Judge, Ona, 1773-1848
On January 1, 1847, the abolitionist newspaper The Liberator published a letter from Reverend Benjamin Chase describing his recent visit with an elderly African American woman near Portsmouth, New Hampshire.1 The woman, Ona Judge Staines, had fled enslavement at the Washingtons’ household fifty years earlier. Staines’s account of her dramatic quest for freedom represents a rare moment when the voice of a person (formerly) enslaved at Mount Vernon appears in the historical record.
We rarely know what 18th-century enslaved individuals looked like. This silhouette is meant to represent Ona Judge. The design was based on physical descriptions, age, gender, clothing, and work assignment.

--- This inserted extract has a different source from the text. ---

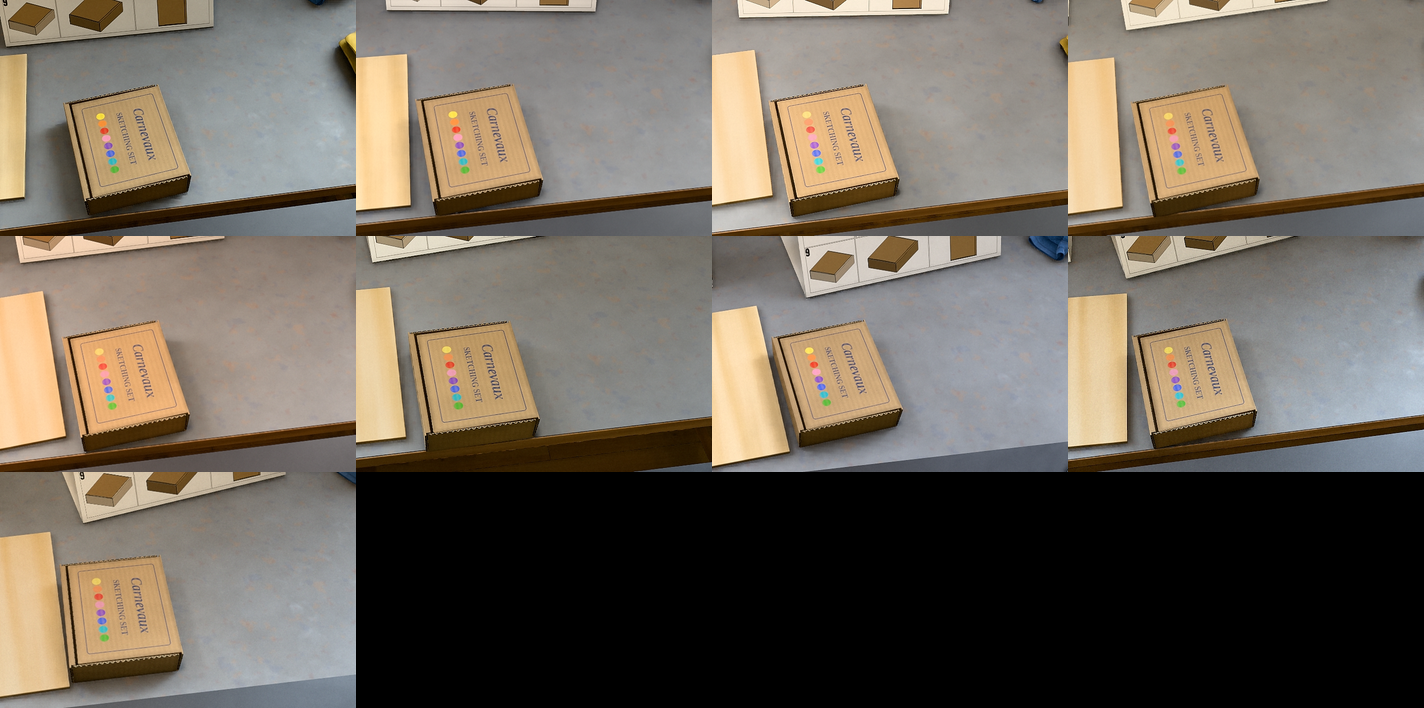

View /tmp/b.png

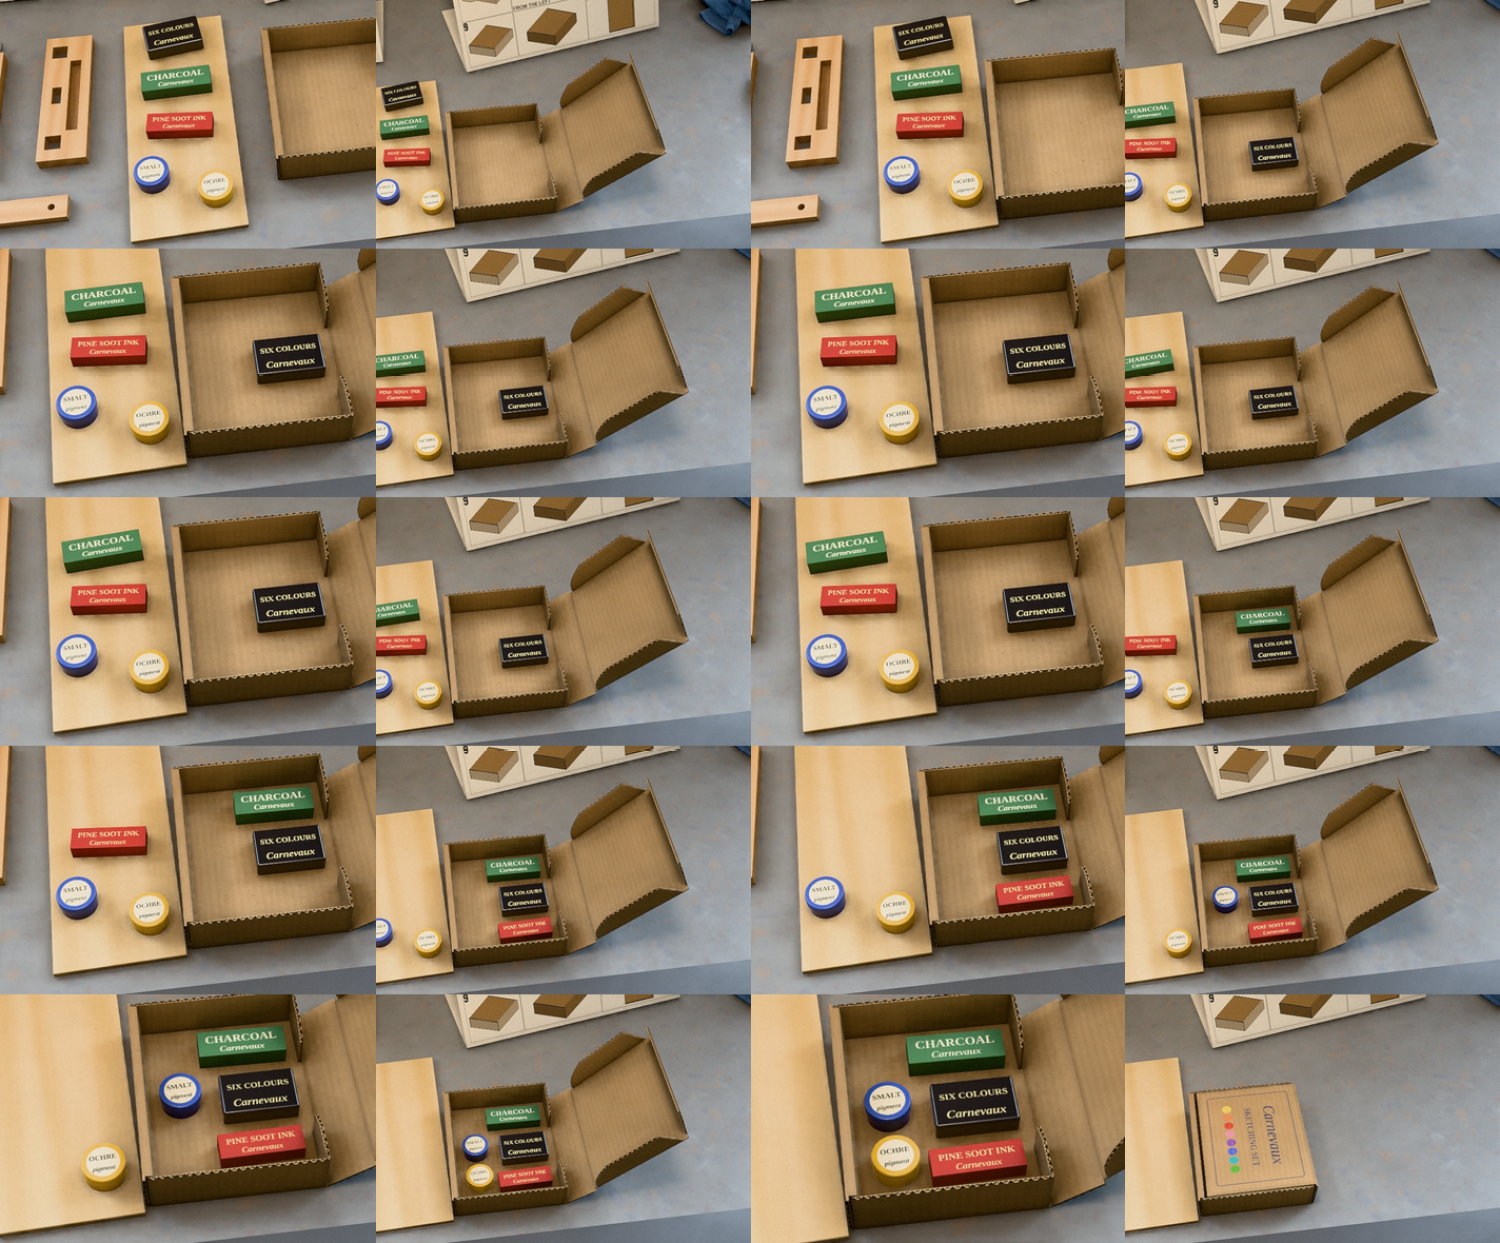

Ona Judge, often referenced by the Washingtons as Oney, was born at Mount Vernon around 1774. She was the daughter of Betty, an enslaved seamstress living on Mansion House Farm, and Andrew Judge, a white English tailor whom Washington hired from 1772 to 1784.2 Ona was later described as “a light mulatto girl, much freckled” and “almost white.”3 Like many other slaves of mixed-race descent, she received a post in the household: at age ten, she became Martha Washington’s personal maid. Like her mother, Ona was skilled at sewing, “the perfect mistress of her needle.”4 Also, like her mother, Ona and her younger sister Delphy belonged to the Custis estate, and so would pass to Martha Washington’s heirs upon the latter’s death.
When George Washington was elected president, fifteen-year-old Ona Judge traveled with seven other enslaved people to the executive residence, first in New York and then in Philadelphia. She was among the enslaved people whom Washington secretly rotated out of the latter city in order to evade the 1780 Pennsylvania emancipation law. Washington asked his secretary to accomplish this rotation “under pretext that may deceive both them and the Public.”5
During Washington’s presidency, Judge continued her daily work waiting on Martha Washington—helping her bathe and dress, cleaning and mending her clothing, organizing her personal belongings, and anything else her she required. However, in the bustling capital city of Philadelphia, life was dramatically different for her and the other enslaved people from Mount Vernon. Judge received nominal cash from Washington on several occasions to go see a play, the circus, and the “tumbling feats.” Her visible position in the household meant that she received a regular supply of high-quality clothing. Washington’s account book notes purchases for her gowns, shoes, stockings, and bonnets.6 The city’s large free black and Quaker abolitionist communities also offered the young woman new ideas, new connections, and new opportunities to escape.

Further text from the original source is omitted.